Rigshospitalet, Copenhagen University Hospital, Inge Lehmanns Vej 7, 2100 Copenhagen, Denmark.
Department of Cardiology and Cardiothoracic Surgery, Turku University Hospital, Turku, Finland.
Eur Heart J. 2024 Oct 5;45(37):3804-3814. doi: 10.1093/eurheartj/ehae331.
Transcatheter aortic valve implantation (TAVI) has become the first choice to treat older patients with severe symptomatic aortic stenosis (AS). This study aimed to compare TAVI with surgery in low-risk patients ≤75 years of age, including both tricuspid and bicuspid AS.
The Nordic Aortic Valve Intervention (NOTION)-2 trial enrolled and 1:1 randomized low-risk patients aged ≤75 years with severe symptomatic AS to TAVI or surgery. The primary endpoint was a composite of all-cause mortality, stroke, or rehospitalization (related to the procedure, valve, or heart failure) at 12 months.
A total of 370 patients were enrolled with a mean age of 71.1 years and a median Society of Thoracic Surgeons risk score of 1.1%. A total of 100 patients had bicuspid AS. The 1-year incidence of the primary endpoint was 10.2% in the TAVI group and 7.1% in the surgery group [absolute risk difference 3.1%; 95% confidence interval (CI), -2.7% to 8.8%; hazard ratio (HR) 1.4; 95% CI, 0.7-2.9; P = .3]. Patients with TAVI, when compared to surgery, had lower risk of major bleeding and new-onset atrial fibrillation and higher risk of non-disabling stroke, permanent pacemaker implantation, and moderate or greater paravalvular regurgitation. The risk of the primary composite endpoint was 8.7% and 8.3% in patients with tricuspid AS (HR 1.0; 95% CI, 0.5-2.3) and 14.3% and 3.9% in patients with bicuspid AS (HR 3.8; 95% CI, 0.8-18.5) treated with TAVI or surgery, respectively (P for interaction = .1).

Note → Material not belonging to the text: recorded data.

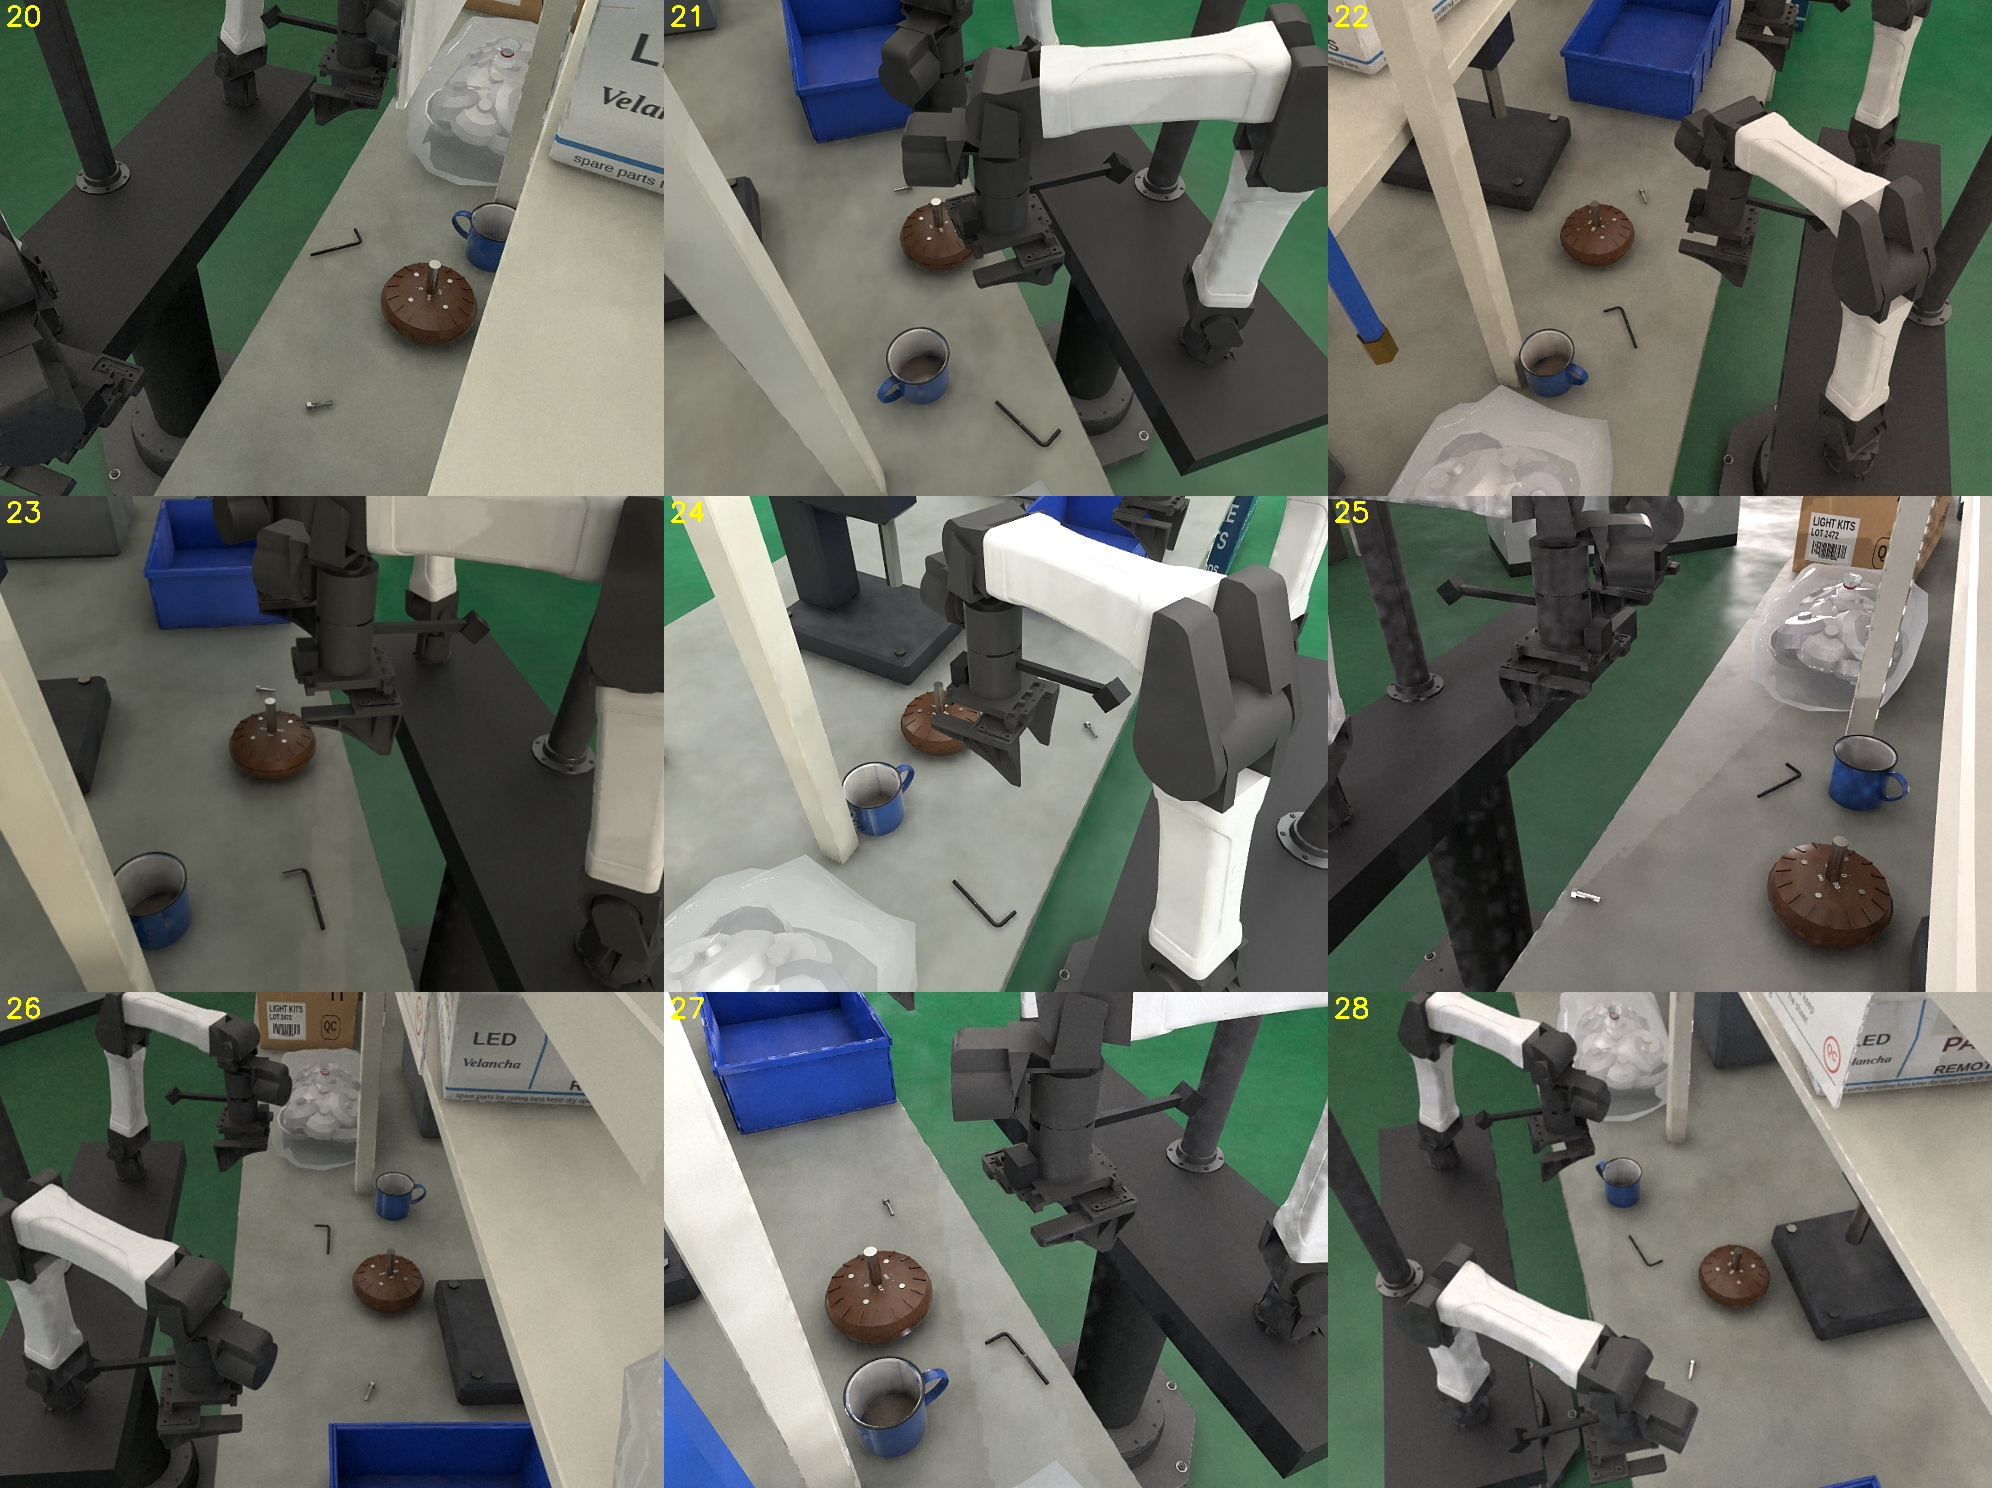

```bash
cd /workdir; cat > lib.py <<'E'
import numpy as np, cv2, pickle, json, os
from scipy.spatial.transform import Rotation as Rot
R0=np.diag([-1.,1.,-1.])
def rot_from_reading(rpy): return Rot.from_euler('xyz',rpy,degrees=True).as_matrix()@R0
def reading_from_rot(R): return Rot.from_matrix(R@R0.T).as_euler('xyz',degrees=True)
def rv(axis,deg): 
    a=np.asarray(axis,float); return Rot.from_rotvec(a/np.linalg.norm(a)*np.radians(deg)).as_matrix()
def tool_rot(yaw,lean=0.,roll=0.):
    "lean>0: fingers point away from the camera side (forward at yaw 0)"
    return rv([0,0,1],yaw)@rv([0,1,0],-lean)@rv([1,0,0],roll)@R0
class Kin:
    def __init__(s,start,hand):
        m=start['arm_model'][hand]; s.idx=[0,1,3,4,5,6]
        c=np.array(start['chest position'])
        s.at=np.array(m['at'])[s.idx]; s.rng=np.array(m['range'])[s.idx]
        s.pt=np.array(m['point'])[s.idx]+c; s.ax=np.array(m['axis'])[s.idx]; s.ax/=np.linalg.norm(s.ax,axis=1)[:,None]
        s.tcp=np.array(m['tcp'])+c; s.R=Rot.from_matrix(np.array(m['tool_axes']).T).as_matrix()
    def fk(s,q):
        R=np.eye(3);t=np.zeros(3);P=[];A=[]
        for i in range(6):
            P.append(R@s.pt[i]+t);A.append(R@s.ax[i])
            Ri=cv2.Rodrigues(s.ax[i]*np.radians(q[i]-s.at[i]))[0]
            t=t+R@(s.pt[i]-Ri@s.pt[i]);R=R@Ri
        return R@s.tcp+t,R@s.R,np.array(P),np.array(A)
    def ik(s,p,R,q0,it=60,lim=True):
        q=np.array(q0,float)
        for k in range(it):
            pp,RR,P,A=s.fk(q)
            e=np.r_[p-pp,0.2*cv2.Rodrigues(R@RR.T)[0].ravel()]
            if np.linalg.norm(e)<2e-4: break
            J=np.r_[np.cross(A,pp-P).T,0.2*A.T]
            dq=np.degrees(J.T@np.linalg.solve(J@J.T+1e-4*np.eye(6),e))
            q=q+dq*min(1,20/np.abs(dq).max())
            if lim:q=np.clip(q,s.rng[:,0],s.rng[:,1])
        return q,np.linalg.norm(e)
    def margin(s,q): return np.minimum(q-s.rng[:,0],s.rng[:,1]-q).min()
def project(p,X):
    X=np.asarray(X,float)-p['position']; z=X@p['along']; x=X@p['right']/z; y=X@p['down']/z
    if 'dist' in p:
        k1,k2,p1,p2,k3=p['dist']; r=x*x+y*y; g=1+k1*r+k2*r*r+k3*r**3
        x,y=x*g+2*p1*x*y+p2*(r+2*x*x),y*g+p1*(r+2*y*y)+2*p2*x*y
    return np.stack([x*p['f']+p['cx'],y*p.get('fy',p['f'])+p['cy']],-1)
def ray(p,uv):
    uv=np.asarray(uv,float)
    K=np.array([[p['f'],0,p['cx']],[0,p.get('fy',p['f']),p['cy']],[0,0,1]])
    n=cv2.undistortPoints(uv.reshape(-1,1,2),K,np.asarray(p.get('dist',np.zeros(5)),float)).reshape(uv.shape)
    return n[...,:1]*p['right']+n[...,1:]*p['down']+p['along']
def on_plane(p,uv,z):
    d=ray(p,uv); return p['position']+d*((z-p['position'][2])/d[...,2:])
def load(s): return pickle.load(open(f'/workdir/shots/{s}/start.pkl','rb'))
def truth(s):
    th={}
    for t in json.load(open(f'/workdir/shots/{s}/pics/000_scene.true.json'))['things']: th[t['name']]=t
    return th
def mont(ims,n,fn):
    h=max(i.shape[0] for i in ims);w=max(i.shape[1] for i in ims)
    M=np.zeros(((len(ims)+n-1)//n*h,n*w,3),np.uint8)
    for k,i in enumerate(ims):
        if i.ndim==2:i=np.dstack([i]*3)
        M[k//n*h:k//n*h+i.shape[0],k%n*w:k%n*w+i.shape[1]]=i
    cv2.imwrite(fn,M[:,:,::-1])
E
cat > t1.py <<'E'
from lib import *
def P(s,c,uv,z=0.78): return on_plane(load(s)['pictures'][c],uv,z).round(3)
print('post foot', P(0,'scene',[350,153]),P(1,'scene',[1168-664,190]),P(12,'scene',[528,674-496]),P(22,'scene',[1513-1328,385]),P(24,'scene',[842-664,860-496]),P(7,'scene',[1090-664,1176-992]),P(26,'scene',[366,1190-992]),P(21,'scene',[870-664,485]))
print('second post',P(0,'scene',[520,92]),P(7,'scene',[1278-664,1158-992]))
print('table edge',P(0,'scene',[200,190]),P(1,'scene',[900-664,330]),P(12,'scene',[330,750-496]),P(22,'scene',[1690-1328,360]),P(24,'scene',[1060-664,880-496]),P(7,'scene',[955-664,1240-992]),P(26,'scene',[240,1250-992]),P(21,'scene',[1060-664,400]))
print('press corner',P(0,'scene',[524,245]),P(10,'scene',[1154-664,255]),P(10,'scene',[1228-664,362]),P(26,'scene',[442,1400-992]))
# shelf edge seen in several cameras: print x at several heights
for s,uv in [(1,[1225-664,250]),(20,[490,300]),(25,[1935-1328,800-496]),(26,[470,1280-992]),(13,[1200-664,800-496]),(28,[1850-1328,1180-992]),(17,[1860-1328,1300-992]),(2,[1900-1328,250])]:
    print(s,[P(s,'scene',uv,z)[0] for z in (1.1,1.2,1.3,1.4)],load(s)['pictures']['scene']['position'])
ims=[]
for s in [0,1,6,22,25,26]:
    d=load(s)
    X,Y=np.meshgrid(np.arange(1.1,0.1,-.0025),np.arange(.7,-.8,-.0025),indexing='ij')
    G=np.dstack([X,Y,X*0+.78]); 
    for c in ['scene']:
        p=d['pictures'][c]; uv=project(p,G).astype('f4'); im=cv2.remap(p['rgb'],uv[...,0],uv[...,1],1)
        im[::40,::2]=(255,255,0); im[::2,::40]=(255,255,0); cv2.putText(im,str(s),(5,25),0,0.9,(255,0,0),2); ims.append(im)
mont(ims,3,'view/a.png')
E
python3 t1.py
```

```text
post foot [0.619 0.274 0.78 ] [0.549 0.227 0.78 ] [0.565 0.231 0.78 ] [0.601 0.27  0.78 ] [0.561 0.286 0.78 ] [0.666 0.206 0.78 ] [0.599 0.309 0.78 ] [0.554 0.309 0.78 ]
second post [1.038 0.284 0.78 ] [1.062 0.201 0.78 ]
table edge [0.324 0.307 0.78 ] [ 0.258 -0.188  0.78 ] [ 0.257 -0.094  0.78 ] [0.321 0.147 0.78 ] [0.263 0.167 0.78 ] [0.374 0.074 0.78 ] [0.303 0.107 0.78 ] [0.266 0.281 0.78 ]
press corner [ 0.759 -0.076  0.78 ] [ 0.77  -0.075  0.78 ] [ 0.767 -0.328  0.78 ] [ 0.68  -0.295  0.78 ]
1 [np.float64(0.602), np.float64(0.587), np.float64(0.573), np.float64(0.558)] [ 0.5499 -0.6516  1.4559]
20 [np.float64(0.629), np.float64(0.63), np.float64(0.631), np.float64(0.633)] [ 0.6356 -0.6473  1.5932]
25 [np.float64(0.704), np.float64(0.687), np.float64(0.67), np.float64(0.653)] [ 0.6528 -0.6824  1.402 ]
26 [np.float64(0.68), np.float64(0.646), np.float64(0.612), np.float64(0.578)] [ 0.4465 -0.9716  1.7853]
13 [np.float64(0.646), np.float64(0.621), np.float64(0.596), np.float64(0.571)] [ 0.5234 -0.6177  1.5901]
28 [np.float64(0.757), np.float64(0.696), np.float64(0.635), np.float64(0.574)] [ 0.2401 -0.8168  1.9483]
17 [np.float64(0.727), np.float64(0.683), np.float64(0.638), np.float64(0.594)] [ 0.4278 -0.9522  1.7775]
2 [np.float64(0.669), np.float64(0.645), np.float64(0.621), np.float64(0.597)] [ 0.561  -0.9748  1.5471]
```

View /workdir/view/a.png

Among low-risk patients aged ≤75 years with severe symptomatic AS, the rate of the composite of death, stroke, or rehospitalization at 1 year was similar between TAVI and surgery. Transcatheter aortic valve implantation outcomes in young bicuspid AS patients warrant caution and should be further investigated. (NOTION-2, ClinicalTrials.gov, NCT02825134).
ClinicalTrials.gov NCT02825134.
经导管主动脉瓣置换术(TAVI)已成为治疗高龄、严重症状性主动脉瓣狭窄(AS)患者的首选方法。本研究旨在比较 TAVI 与手术在低危患者(年龄≤75 岁)中的疗效,包括三尖瓣和二叶式主动脉瓣狭窄患者。
北欧经导管主动脉瓣介入治疗(NOTION)-2 试验纳入了年龄≤75 岁、严重症状性 AS 的低危患者,以 1:1 比例随机分组,分别接受 TAVI 或手术治疗。主要终点是 12 个月时全因死亡率、卒中和再住院(与手术过程、瓣膜或心力衰竭相关)的复合终点。
共纳入 370 例患者,平均年龄 71.1 岁,胸外科医生协会风险评分中位数为 1.1%。共 100 例患者为二叶式主动脉瓣狭窄。TAVI 组和手术组的 1 年主要终点发生率分别为 10.2%和 7.1%[绝对风险差 3.1%;95%置信区间(CI):-2.7%至 8.8%;风险比(HR)1.4;95%CI:0.7-2.9;P=.3]。与手术组相比,TAVI 组的大出血和新发心房颤动风险较低,而非致残性卒中和永久性起搏器植入以及中重度瓣周漏的风险较高。三尖瓣 AS 患者的主要复合终点发生率为 8.7%和 8.3%(HR 1.0;95%CI:0.5-2.3),二叶式主动脉瓣狭窄患者为 14.3%和 3.9%(HR 3.8;95%CI:0.8-18.5)(P 交互=.1)。
在年龄≤75 岁、严重症状性 AS 的低危患者中,TAVI 与手术治疗 1 年时的死亡、卒中和再住院复合终点发生率相似。TAVI 在年轻二叶式主动脉瓣狭窄患者中的应用结果需要谨慎,并需要进一步研究。(NOTION-2,ClinicalTrials.gov,NCT02825134)。
ClinicalTrials.gov NCT02825134。